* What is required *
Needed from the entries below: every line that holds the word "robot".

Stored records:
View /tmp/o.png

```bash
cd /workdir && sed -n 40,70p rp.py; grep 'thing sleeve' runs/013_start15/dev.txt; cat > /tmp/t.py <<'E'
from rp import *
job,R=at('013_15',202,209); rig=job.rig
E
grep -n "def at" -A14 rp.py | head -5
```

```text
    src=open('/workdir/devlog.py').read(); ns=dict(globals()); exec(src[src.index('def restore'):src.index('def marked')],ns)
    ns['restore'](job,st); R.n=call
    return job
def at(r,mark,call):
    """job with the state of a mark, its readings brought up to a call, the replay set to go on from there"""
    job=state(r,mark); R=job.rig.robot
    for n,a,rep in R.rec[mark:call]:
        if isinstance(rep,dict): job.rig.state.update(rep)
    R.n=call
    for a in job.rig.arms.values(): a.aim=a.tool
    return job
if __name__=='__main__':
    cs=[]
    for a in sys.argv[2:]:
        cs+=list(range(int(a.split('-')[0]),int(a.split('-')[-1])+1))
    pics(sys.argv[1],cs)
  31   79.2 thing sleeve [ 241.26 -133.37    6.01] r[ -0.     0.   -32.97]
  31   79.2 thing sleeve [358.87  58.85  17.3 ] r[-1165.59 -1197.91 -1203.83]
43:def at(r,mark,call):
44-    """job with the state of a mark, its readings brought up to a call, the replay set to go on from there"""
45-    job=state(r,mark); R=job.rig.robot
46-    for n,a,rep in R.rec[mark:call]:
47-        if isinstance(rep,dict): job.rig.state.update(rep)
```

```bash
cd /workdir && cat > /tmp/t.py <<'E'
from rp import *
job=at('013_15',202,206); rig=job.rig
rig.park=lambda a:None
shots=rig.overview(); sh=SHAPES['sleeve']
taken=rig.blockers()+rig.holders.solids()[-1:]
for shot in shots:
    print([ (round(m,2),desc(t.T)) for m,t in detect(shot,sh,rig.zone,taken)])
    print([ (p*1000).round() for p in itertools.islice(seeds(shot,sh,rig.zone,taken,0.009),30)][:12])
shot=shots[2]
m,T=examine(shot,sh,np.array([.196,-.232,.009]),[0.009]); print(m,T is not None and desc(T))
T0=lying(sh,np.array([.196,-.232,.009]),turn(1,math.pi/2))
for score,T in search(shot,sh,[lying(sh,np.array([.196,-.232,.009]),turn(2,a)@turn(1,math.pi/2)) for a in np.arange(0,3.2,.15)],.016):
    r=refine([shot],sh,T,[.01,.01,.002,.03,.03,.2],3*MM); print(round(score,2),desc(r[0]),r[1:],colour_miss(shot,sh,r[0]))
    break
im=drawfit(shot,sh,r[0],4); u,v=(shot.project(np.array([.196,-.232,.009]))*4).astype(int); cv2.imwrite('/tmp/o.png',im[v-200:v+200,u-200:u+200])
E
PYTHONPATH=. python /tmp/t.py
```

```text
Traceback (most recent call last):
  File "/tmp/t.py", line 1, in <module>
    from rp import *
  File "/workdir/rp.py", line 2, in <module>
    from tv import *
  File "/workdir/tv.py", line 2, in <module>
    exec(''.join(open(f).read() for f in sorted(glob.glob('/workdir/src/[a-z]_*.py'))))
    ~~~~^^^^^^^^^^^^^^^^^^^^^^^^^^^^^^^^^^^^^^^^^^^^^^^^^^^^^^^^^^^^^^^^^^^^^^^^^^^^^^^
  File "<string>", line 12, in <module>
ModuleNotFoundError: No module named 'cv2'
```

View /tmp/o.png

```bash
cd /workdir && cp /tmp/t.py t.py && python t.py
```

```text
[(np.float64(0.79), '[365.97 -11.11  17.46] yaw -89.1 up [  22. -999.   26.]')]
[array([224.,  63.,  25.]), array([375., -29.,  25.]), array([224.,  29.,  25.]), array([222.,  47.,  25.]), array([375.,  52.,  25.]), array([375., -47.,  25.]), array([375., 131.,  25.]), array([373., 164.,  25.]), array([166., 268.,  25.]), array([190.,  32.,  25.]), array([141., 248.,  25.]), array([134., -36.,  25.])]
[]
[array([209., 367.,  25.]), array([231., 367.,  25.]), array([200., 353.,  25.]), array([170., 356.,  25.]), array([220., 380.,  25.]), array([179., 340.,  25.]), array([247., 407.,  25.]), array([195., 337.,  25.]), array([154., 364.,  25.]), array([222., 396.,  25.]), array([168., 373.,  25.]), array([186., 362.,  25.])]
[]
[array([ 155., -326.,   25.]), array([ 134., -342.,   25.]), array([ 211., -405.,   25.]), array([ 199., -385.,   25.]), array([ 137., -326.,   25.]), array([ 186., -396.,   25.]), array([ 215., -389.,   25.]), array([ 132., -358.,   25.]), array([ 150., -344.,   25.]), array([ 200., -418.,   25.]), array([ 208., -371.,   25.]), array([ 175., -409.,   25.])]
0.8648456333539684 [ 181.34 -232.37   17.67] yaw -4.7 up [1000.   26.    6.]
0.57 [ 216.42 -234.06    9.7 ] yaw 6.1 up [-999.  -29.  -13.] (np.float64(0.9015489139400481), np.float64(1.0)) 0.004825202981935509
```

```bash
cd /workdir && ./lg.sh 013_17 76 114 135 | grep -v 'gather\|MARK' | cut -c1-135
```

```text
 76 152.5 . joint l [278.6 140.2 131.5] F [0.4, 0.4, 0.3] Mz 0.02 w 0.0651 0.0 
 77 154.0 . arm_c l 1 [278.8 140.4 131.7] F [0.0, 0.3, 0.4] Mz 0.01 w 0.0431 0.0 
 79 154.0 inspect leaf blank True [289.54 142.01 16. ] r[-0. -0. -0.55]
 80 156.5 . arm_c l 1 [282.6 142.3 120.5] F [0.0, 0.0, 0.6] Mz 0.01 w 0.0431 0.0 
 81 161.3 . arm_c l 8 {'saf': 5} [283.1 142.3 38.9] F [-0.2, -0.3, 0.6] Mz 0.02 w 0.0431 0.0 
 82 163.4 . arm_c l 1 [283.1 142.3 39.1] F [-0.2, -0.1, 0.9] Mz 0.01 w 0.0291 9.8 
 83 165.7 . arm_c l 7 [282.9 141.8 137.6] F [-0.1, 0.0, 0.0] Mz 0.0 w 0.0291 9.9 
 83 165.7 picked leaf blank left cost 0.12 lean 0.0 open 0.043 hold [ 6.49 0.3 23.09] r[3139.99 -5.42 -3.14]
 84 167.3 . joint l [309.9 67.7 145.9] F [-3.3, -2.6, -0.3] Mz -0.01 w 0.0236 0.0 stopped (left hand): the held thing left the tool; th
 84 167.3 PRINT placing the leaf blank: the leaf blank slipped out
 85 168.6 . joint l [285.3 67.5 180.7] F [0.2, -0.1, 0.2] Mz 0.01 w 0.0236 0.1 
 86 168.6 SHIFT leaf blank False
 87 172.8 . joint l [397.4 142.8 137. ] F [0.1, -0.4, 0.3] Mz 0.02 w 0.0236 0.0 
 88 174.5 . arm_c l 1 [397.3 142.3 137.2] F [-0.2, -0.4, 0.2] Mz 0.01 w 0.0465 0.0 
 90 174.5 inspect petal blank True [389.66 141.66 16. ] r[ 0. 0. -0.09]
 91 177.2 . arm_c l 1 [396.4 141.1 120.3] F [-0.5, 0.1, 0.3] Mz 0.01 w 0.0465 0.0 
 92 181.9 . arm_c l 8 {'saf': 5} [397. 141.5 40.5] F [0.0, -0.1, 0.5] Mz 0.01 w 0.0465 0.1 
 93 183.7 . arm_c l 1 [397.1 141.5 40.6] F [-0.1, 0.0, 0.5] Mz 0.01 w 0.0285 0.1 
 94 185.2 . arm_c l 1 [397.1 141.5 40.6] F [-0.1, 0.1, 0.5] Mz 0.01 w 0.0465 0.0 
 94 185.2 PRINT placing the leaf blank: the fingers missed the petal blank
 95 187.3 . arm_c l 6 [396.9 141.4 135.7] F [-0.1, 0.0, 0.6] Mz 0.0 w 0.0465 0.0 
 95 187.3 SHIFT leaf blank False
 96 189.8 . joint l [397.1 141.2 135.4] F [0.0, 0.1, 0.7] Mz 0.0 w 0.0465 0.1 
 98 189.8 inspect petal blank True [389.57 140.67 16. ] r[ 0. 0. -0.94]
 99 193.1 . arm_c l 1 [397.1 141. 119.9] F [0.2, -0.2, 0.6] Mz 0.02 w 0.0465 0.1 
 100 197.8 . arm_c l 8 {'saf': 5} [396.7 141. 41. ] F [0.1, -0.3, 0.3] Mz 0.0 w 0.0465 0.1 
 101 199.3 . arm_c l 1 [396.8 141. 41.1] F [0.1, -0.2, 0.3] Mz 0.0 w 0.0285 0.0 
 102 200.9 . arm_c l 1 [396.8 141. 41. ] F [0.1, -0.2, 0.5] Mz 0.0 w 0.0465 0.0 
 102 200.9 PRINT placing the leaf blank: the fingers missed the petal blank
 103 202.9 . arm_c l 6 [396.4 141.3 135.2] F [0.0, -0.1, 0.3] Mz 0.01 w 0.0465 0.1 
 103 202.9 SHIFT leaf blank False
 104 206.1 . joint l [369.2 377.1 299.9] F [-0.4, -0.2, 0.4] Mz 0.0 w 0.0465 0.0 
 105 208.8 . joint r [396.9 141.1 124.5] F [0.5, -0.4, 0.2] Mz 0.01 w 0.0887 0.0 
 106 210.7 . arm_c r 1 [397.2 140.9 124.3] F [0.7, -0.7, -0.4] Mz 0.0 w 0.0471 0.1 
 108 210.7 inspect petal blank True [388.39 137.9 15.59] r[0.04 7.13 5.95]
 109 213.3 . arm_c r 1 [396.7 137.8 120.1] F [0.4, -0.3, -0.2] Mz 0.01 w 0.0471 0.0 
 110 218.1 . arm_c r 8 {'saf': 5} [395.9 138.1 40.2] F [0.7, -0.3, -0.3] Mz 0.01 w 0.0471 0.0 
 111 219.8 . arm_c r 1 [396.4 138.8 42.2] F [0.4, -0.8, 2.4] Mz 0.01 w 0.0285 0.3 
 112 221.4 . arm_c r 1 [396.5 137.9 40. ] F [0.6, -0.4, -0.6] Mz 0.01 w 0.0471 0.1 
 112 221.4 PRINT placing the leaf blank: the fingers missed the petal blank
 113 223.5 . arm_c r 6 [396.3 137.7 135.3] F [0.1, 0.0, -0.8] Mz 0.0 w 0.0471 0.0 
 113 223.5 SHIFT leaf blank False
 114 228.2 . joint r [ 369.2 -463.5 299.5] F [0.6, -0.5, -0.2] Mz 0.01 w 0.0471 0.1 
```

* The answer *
    job=state(r,mark); R=job.rig.robot
45-    job=state(r,mark); R=job.rig.robot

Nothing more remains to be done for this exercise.